Considered by aficionados as being the holy grail of Brit horror soundtracks, ‘Witch Finder General’ at long last gets its long awaited release. Rescued from the De Wolfe archive as part of their extensive trawl through a vast library of recordings extending back some 100 years, this score is taken from the original ¼ inch master tapes and includes two previously unheard suites that fell to the cutting floor when the soundtrack was being finalised.
Included with the release a booklet that includes detailed liner notes relating to the films background, history and legacy penned by ‘Beasts In The Cellar – the exploitation film career of Tony Tenser’ author John Hamilton along with rare unseen photographs and between set stills of the cast.
Released over 40 years ago ‘Witch Finder General’ is regarded as one of Vincent Price’s finest screen hours though not all was well on the set, brought in as part of a refinancing deal with an American backer AIP, Price and director Michael Reeves soon clashed culminating in a infamous face off wherein Price snapping at being constantly accused of being melodramatic raged at the young director ‘Young man, I have made 92 films, how many have you made?’ to which came the put down response ‘3 good ones!’.
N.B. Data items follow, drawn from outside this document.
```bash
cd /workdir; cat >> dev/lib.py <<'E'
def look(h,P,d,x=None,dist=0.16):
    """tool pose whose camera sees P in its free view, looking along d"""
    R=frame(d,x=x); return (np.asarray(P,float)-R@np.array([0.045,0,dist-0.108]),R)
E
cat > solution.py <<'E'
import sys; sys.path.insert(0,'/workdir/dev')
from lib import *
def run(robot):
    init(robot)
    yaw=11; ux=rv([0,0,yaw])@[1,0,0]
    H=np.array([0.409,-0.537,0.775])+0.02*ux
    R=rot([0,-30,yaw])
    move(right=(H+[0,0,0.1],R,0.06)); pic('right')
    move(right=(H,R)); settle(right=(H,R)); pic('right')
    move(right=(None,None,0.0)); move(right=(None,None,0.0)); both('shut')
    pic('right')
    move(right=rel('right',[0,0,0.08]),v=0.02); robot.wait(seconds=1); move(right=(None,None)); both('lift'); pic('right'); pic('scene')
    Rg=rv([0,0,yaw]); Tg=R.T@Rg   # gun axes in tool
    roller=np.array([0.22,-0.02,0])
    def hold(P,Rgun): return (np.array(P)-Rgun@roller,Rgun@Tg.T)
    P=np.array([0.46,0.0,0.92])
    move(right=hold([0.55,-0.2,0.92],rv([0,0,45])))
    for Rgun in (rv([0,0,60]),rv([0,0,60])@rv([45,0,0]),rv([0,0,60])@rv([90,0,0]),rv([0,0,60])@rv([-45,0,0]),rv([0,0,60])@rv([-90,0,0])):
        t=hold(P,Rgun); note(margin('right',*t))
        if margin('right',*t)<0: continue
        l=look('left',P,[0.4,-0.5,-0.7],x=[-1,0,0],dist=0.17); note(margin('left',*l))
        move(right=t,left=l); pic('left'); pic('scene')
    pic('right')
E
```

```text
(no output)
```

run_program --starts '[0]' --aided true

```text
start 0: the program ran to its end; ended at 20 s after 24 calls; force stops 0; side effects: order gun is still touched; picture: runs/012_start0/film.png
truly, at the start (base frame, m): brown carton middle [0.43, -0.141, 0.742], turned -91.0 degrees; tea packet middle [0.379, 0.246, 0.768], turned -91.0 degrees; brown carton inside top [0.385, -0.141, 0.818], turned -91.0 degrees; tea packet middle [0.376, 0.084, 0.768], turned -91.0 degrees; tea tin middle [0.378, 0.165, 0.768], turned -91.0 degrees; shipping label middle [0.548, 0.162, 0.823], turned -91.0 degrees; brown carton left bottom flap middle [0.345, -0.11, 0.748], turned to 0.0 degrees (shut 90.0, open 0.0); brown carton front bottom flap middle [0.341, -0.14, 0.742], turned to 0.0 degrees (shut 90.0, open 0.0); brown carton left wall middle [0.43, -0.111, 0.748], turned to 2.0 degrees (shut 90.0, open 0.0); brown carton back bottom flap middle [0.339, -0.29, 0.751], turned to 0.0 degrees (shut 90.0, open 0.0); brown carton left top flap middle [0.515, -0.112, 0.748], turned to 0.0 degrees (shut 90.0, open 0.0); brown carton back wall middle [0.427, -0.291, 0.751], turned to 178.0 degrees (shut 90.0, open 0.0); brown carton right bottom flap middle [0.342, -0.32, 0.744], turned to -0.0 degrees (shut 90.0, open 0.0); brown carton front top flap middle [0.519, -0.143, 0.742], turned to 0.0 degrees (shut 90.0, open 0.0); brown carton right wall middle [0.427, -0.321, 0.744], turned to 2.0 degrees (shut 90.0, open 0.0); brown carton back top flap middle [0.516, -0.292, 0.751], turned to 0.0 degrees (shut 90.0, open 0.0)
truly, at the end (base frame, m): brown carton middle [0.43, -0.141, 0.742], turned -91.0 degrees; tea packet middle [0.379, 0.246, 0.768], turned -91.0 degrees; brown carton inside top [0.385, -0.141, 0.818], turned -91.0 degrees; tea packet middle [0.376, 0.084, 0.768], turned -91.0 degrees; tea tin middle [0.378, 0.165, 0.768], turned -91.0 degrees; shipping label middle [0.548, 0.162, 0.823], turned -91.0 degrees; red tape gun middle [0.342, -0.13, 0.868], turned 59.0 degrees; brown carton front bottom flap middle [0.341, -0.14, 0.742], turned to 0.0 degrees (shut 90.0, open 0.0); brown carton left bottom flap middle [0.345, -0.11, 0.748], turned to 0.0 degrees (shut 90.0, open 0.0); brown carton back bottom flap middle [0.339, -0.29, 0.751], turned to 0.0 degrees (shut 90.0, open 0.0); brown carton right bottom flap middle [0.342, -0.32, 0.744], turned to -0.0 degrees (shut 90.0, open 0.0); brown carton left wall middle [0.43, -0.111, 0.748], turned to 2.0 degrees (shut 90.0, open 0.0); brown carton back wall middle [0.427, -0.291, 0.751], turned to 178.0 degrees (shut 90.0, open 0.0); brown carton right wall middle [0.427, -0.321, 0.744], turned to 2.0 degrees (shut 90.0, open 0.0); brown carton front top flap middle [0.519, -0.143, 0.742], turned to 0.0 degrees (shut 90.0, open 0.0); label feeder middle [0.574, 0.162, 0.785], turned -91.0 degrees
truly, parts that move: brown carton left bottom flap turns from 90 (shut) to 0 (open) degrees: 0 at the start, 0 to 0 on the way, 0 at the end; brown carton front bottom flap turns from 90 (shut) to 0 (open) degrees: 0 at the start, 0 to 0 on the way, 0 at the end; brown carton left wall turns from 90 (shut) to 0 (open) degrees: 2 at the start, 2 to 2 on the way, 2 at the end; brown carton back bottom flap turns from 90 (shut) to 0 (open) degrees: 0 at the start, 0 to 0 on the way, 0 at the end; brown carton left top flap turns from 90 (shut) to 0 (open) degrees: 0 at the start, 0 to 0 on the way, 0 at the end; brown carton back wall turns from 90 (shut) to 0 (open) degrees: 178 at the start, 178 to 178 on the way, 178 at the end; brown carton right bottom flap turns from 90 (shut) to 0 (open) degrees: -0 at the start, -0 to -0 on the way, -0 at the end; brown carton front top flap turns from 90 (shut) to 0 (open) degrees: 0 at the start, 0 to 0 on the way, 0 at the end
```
Following completion of the film and in the years that passed, each of the protagonists fortunes would vary – as intense and multi faceted a performance as Price had ever given, it would through poor distribution and AIP’s miss marketing of it as a Poe horror lead to it sinking into obscurity, Price’s legend though already cemented would see his comic horror stock rise not withstanding his darkly serious iconic part; ‘Witch Finder General’ would come to be hailed a cult Brit horror classic and its director would be dead by 25 from a drug overdose.
As to the soundtrack, scored by Paul Ferris and here in its full undiluted glory, it finds the composer utilising a broad spectrum of styles, rich in flamboyance and regally flavoured its invested with a deeply vivid and colourful archaic English folk pageantry unto which it superbly audio tracks the spirit of the age to which the film is set not to mention very much spirited in the fashions of the late 60s wherein soundtracks and popular music where undergoing a somewhat folk renaissance phase. Between suspense and beauty, medieval grandeur and its hollowed and tensely tight atmospherics, Ferris was most open of his liberal tinkering of Elizabethan / Cromwell-ian thematic devices cued in large by the ever so subtle though unmistakable use of ’Greensleeves’ as an underlying pre-set (’peaceful interlude‘ and ‘nearly home‘).
Within this 50 minute soundtrack there are moments of exquisite beauty and grim intrigue (’Interrogation of the Priest’) starkly marked out by the foreboding sinister symphonies gouged in menace by the onset of the fracturing punctuations of the wind arrangements endowing an edge to the proceedings to characterise perfectly the underlying theme of treachery and deceit. On the reverse side the elegance, the innocence and the tranquillity is found played out to the free flowing cortège of floral florets as on the sweetly affecting pastoral sweeps of ‘Richard rides to Sara‘ and the genuflecting courtship of the lushly toned and softly surrendered swoon ‘Soft Interlude’. A remarkable audio document all said.